Official Paperwork is still done in German
All in all, getting stuff done in Frankfurt is relatively straight forward. You won’t run into too many issues on a day to day basis whether that’s at a restaurant, grocery store, the gym or something else.
However, there are some times where you’ll really wish you had better knowledge of German. This is almost always when you need to do something official involving some arm of the German Government like registering your address (anmeldung) at the Burgeramt. I think it’s gotten better in the past few years but I suspect newcomers will still have issues with the following:
Receptionists and greeting areas
When I visited doctors, dentists, etc, many of the times I’ve had issues with talking to the admin people. The doctors themselves are perfectly fine and speak enough English to make it work but whenever I’ve called to schedule an appointment, I’ve always been greeted by unfriendly receptionists who refuse to speak English.
Of course I ask them if they speak English at first, and they said not really. In truth, they speak English just fine but lot of times they just refuse to speak it. For this, I’d recommend learning basic German on how to make an appointment. Otherwise, just get someone that speaks German to do it!
The Finanzamt (Tax Office)
I went to the Finanzamt to switch my tax category from tax class 1 to tax class 3. Make sure to read my tax class guide if you are looking to do something similar in the future.
The work I needed to do was quite simple. I just simply filled out a form and gave it to them. I didn’t have to speak much German for this but as soon as I started asking questions about my future tax return, they were hesitant to speak to me in English. Thankfully, I have someone doing my taxes for me, but I could see this being a headache as well.
While I had someone helping me obtain my EU Blue card, others may not be so fortunate. I can’t speak from personal experience but I’ve heard horror stories of immigration officials not speaking any English to people. A bit counter-intuitive if you think about it. If you’re immigrating to Germany, there’s probably a 99% chance you speak no German. But if the people that work there don’t speak English, how will anything get done?
I’m not sure. Prepare yourself for frustrating experiences at the immigration office. Also, I’ll be blunt but if you don’t look like you could pass as German, you’ll probably get a different treatment.
Any communication is done in German, as you’d expect. Even though my bank account with Commerzbank was opened with the knowledge that all interface would be in English, the official paperwork to set everything up was entirely in German.
Pretty much everything else is also in German. Whether it’s a new cell phone plan, electricity bills, health insurance related stuff, everything is communicated in German. Which leads me to my next point!
When in doubt, use Google Translate
Google Translate has saved my life in so many instances. I can only imagine how different life would be back in the old days before they had the Google Translate app.

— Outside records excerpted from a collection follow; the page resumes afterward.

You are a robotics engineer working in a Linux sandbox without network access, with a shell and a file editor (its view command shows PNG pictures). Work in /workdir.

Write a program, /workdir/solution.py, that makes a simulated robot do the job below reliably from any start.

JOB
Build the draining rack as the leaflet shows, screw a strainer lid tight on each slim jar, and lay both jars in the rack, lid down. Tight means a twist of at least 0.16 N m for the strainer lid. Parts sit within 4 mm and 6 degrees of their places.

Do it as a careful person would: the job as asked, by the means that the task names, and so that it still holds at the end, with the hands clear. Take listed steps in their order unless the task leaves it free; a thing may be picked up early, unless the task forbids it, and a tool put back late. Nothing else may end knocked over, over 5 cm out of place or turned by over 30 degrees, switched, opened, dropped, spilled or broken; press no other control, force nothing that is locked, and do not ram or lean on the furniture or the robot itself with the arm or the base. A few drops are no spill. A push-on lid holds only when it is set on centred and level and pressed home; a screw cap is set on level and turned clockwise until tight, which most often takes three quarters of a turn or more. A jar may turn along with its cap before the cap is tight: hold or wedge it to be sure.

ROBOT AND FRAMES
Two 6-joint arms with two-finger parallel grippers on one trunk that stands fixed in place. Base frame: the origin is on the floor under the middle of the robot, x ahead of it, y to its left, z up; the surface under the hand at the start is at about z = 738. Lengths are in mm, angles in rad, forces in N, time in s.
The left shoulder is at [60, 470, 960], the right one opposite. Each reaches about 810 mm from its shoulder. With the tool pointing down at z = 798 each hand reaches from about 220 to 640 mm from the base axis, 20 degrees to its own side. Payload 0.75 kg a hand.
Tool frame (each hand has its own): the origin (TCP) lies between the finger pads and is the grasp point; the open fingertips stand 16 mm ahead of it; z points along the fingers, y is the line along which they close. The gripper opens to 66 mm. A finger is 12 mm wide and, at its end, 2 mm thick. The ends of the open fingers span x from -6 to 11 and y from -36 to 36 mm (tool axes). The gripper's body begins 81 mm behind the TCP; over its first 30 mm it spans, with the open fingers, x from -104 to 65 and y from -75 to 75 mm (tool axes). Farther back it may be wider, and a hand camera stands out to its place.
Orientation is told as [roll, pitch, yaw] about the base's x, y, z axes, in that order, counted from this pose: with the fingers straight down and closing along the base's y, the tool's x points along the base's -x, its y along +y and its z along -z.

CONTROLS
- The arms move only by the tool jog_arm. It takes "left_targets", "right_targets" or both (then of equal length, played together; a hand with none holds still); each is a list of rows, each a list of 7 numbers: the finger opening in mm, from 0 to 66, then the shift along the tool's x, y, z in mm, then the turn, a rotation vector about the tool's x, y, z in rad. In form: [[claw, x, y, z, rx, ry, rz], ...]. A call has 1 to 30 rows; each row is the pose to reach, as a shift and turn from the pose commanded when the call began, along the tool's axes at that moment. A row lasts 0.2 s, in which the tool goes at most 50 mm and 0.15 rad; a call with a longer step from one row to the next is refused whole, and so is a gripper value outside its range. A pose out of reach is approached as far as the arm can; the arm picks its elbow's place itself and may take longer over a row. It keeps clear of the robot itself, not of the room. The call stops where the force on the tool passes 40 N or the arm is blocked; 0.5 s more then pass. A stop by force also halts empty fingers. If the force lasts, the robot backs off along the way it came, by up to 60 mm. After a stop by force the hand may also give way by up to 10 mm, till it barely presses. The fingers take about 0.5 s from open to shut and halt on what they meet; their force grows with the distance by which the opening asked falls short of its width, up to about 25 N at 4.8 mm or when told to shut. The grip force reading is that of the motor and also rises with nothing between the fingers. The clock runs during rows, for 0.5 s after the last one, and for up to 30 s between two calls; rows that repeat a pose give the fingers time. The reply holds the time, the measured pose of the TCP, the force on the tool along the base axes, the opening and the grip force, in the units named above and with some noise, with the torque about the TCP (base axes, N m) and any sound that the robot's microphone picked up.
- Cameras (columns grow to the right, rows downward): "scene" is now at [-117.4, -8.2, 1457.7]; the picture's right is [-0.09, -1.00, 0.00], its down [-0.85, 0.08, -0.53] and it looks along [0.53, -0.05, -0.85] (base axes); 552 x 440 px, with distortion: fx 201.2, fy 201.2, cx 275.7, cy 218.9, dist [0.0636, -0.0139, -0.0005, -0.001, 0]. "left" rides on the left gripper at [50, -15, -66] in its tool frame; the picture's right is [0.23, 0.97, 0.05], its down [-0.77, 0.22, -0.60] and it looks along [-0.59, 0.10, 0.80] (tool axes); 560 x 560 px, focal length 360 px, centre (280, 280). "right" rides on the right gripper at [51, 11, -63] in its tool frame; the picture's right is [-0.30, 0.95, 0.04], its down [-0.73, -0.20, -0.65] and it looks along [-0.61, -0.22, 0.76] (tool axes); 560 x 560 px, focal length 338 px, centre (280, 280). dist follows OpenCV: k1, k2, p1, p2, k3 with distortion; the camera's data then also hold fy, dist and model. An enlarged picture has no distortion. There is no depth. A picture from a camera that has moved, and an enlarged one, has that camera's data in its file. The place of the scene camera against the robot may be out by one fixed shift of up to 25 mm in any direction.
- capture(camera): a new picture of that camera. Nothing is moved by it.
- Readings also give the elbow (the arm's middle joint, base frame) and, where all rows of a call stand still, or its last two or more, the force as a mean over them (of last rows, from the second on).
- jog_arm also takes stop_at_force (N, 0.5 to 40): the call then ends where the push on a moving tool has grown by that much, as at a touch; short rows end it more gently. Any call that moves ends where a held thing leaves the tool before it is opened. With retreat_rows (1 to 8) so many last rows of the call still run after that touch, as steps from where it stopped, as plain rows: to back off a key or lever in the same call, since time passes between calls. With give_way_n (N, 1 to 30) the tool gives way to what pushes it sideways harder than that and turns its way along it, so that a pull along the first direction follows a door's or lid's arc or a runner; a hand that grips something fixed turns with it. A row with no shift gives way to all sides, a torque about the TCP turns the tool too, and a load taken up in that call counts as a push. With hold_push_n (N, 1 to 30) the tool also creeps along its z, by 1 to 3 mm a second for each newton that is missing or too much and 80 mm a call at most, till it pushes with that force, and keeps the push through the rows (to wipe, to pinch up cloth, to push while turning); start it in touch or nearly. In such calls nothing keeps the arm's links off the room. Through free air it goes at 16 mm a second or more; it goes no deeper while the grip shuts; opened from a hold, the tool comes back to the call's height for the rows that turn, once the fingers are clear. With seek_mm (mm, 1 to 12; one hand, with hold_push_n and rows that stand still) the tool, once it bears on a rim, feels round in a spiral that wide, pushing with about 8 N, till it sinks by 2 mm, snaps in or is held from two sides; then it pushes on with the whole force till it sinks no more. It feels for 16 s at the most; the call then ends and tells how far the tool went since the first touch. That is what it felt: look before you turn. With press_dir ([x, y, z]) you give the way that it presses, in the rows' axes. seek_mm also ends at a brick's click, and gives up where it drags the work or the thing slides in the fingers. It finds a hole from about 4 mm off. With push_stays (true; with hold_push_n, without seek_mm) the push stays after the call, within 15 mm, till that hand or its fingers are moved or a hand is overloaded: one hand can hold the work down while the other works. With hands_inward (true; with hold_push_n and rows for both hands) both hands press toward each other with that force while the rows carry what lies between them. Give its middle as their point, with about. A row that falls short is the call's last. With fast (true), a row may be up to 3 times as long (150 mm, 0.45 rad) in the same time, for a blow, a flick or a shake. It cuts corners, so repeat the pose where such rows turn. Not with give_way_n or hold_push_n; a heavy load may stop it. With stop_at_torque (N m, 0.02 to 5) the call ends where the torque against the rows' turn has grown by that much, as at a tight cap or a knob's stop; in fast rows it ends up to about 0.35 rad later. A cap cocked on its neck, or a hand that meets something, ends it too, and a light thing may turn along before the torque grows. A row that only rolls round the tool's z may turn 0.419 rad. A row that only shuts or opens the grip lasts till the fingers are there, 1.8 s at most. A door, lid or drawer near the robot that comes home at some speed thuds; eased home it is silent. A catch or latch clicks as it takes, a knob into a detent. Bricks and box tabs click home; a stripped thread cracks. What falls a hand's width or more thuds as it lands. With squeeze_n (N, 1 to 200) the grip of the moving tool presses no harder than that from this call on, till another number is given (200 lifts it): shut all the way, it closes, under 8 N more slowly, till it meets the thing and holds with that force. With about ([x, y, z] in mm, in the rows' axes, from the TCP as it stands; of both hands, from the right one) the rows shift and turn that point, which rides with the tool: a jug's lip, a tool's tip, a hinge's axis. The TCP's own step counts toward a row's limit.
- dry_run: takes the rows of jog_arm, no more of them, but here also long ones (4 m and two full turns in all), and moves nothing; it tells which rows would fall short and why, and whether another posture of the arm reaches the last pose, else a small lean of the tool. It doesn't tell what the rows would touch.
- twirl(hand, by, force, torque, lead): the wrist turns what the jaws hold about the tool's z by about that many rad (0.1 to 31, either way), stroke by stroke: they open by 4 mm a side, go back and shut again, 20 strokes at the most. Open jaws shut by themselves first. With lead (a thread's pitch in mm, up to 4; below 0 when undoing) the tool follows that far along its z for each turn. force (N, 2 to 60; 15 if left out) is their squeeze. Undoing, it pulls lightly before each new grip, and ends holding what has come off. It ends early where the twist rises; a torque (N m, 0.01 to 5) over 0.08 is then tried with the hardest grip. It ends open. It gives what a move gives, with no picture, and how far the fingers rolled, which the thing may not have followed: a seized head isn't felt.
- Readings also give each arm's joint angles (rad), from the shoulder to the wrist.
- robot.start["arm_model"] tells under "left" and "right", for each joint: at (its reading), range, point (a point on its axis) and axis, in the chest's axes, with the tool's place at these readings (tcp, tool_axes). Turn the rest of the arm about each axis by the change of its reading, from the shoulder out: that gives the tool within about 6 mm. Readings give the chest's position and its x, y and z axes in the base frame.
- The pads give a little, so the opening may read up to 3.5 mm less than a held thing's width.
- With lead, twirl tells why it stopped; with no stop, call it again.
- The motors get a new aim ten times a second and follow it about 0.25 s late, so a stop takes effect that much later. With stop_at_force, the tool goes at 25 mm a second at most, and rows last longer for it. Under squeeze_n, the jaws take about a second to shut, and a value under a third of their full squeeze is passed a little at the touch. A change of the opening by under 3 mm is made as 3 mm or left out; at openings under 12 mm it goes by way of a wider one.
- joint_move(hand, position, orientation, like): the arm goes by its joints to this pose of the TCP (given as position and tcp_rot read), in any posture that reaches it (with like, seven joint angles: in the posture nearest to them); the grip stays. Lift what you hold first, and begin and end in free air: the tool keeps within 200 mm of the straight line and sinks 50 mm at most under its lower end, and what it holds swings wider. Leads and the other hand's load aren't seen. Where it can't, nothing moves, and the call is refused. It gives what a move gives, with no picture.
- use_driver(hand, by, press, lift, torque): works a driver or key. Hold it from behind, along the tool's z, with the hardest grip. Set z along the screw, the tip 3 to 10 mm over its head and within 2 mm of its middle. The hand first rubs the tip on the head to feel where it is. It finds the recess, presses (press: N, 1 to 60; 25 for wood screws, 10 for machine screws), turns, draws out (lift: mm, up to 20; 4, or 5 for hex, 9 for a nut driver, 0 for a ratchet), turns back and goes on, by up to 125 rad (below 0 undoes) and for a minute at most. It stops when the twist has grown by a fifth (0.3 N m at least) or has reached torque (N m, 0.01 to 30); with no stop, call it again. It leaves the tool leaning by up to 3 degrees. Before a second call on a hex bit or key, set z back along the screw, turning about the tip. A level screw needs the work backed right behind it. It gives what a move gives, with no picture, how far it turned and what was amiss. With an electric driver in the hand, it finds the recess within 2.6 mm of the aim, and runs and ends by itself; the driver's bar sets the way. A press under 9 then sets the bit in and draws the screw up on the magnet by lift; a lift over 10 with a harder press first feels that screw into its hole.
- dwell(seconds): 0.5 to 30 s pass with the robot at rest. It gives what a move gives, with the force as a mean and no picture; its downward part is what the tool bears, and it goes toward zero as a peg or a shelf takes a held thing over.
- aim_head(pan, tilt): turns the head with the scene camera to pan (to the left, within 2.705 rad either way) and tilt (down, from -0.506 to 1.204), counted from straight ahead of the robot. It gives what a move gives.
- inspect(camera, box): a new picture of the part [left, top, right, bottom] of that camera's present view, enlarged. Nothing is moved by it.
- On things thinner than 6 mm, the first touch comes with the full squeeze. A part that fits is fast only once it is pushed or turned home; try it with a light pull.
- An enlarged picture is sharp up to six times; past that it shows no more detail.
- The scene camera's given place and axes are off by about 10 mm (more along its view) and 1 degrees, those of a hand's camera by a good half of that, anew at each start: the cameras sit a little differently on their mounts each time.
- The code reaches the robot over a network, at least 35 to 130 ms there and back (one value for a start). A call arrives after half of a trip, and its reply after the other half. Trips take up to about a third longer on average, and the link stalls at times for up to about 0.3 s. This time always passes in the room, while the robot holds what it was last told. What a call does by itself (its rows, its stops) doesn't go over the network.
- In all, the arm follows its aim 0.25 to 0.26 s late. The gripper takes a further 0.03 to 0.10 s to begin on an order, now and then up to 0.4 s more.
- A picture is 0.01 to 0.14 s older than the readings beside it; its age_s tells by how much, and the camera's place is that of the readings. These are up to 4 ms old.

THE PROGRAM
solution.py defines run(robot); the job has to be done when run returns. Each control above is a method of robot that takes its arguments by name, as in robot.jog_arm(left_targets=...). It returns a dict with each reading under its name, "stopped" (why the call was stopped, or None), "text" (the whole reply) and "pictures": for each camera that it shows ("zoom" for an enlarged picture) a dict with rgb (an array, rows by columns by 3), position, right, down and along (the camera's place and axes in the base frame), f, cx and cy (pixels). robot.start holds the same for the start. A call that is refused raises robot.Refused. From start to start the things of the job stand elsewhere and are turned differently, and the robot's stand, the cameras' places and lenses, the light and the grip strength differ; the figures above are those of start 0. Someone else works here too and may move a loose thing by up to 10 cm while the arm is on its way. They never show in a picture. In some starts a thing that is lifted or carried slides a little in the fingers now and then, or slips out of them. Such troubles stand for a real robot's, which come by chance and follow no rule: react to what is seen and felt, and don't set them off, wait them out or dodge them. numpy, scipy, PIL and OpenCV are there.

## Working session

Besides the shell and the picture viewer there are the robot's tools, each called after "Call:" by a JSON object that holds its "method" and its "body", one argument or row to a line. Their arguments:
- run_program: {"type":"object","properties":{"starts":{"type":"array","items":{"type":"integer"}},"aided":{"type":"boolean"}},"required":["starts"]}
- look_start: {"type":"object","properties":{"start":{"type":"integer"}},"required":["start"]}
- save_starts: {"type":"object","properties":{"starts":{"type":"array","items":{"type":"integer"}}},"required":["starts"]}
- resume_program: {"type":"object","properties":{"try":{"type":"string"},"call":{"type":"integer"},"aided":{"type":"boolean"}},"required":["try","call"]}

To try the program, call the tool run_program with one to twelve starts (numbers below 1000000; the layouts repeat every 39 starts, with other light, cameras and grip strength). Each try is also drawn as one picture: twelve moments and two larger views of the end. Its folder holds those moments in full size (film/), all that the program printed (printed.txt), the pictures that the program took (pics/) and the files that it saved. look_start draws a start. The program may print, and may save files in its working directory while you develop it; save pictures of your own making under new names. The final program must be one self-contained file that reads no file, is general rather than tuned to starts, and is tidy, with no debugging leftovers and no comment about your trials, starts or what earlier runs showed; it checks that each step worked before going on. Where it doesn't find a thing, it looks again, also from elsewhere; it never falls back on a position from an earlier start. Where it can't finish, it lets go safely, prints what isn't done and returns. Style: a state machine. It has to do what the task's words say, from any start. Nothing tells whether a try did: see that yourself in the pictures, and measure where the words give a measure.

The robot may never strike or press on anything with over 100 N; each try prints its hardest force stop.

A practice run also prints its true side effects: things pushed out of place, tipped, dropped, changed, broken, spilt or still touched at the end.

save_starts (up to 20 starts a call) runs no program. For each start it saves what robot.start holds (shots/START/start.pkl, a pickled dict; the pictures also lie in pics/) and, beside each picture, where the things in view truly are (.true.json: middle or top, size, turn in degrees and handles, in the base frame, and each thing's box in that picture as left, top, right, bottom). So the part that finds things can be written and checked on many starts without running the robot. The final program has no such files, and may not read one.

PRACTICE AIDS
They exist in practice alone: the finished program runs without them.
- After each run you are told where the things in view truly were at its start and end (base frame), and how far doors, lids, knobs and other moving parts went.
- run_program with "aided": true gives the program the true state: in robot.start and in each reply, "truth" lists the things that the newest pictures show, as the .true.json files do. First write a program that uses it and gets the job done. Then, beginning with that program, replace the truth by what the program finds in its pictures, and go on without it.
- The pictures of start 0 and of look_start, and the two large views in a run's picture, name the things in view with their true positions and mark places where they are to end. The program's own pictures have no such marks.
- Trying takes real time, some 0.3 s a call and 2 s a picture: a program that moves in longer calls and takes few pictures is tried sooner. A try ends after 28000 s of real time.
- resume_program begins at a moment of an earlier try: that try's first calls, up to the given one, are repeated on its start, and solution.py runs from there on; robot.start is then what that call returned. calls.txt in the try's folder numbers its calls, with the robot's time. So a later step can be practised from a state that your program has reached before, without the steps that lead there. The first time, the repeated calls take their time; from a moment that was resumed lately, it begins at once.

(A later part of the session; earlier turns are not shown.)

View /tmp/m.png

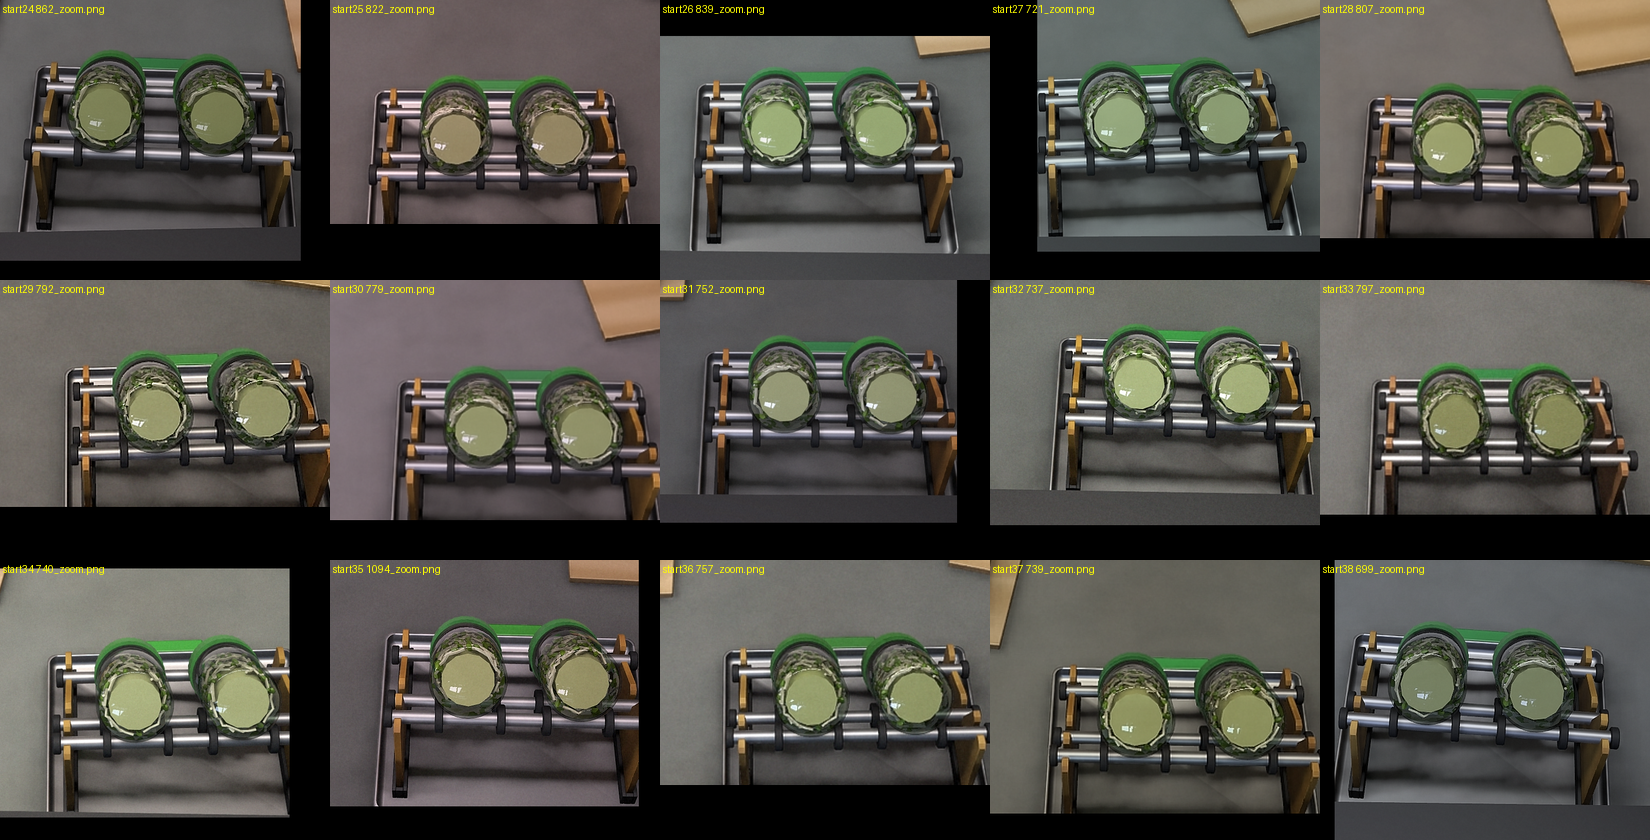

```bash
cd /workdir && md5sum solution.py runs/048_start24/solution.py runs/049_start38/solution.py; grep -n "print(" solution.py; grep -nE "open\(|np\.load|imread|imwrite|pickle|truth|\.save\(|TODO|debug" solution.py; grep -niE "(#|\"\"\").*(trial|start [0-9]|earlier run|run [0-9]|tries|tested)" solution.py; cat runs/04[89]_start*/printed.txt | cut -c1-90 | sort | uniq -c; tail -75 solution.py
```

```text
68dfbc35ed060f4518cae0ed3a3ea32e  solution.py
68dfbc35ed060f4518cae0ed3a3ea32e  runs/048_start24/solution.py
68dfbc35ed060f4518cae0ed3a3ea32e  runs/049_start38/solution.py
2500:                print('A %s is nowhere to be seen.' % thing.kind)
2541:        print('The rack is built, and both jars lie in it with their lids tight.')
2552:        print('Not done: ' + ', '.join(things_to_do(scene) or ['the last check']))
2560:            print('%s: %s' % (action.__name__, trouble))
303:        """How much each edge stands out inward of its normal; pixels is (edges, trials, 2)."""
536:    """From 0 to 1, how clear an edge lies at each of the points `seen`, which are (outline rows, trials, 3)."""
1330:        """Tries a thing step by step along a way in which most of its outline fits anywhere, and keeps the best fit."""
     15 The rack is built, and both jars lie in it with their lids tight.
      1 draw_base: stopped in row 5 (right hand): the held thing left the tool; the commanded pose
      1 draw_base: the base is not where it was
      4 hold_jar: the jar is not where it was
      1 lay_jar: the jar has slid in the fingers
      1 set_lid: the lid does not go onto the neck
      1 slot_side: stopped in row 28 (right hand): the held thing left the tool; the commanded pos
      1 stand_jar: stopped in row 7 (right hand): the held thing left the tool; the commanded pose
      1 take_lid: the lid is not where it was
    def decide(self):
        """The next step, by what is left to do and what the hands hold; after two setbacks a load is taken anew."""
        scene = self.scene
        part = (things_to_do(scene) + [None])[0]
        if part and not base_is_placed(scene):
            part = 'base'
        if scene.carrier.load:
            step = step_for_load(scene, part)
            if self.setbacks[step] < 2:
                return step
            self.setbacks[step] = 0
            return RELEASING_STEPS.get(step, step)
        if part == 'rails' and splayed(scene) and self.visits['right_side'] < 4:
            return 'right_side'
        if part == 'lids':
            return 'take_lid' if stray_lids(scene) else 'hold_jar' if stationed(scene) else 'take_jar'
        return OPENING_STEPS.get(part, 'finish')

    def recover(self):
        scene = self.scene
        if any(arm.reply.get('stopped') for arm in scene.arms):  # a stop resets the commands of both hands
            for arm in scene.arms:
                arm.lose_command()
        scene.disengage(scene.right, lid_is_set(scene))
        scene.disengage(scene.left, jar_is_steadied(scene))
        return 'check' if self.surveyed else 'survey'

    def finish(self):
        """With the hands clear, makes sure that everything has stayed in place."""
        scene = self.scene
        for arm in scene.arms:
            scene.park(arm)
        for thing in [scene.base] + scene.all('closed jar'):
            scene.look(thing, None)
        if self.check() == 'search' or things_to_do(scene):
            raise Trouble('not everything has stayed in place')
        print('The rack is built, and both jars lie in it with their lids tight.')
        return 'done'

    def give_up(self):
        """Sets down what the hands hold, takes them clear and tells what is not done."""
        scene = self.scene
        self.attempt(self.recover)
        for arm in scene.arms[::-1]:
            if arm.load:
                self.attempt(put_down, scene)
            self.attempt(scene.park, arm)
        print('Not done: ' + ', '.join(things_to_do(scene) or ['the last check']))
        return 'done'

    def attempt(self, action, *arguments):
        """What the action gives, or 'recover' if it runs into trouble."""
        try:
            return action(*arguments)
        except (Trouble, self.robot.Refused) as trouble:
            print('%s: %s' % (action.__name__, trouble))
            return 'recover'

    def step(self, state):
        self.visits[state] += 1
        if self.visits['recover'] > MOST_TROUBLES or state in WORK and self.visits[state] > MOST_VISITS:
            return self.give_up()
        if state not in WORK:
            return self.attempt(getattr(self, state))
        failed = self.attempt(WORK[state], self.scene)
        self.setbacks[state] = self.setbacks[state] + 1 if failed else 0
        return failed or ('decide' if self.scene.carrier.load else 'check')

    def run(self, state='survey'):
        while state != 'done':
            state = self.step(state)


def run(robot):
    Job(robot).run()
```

I’m not just talking about translating a sentence of two. Like the section above, most written communication is still done in German and if you can’t read German, you’re out of luck. In the old days, you’d have to write the entire letter into a translation app to understand the letter. Before translation services, you’d have to use a dictionary god forbid!
Nowadays, with the Google Translate app, you can actually just take a picture and scan a document and it will translate everything for you. It may not be the most accurate translation but it is enough to give you a general overview of what the letter is about. It’s a complete life saver.